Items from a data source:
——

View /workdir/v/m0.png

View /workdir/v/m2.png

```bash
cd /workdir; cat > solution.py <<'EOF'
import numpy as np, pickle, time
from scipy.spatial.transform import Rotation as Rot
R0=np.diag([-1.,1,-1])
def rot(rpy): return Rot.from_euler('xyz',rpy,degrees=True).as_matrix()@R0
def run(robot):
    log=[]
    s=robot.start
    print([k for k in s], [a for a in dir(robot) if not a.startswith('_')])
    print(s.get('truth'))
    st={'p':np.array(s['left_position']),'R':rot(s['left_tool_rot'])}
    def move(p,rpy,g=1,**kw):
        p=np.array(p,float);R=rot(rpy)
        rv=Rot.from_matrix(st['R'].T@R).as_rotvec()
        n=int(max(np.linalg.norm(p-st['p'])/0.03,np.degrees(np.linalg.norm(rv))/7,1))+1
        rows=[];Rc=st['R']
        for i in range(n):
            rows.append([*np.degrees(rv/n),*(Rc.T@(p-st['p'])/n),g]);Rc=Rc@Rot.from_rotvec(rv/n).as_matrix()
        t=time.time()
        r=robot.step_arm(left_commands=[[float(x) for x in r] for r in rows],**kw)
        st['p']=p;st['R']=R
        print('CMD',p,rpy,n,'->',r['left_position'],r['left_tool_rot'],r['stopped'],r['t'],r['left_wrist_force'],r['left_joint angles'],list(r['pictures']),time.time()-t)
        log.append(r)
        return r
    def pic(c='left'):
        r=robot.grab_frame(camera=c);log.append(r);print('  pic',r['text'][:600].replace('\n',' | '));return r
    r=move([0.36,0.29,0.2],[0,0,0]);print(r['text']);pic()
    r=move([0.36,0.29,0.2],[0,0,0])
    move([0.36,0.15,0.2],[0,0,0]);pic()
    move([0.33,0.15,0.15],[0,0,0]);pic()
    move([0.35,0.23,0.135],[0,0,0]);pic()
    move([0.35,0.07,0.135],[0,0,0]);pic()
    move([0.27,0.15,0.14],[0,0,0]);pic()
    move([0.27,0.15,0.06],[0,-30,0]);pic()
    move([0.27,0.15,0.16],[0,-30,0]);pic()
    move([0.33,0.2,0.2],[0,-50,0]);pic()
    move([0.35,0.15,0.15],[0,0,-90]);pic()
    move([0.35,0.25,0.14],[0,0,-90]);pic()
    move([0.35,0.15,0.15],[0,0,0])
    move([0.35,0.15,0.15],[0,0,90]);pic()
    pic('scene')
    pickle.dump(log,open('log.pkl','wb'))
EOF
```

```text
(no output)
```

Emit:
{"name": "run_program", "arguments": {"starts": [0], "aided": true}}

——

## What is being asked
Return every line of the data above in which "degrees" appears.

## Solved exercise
def rot(rpy): return Rot.from_euler('xyz',rpy,degrees=True).as_matrix()@R0
        n=int(max(np.linalg.norm(p-st['p'])/0.03,np.degrees(np.linalg.norm(rv))/7,1))+1
            rows.append([*np.degrees(rv/n),*(Rc.T@(p-st['p'])/n),g]);Rc=Rc@Rot.from_rotvec(rv/n).as_matrix()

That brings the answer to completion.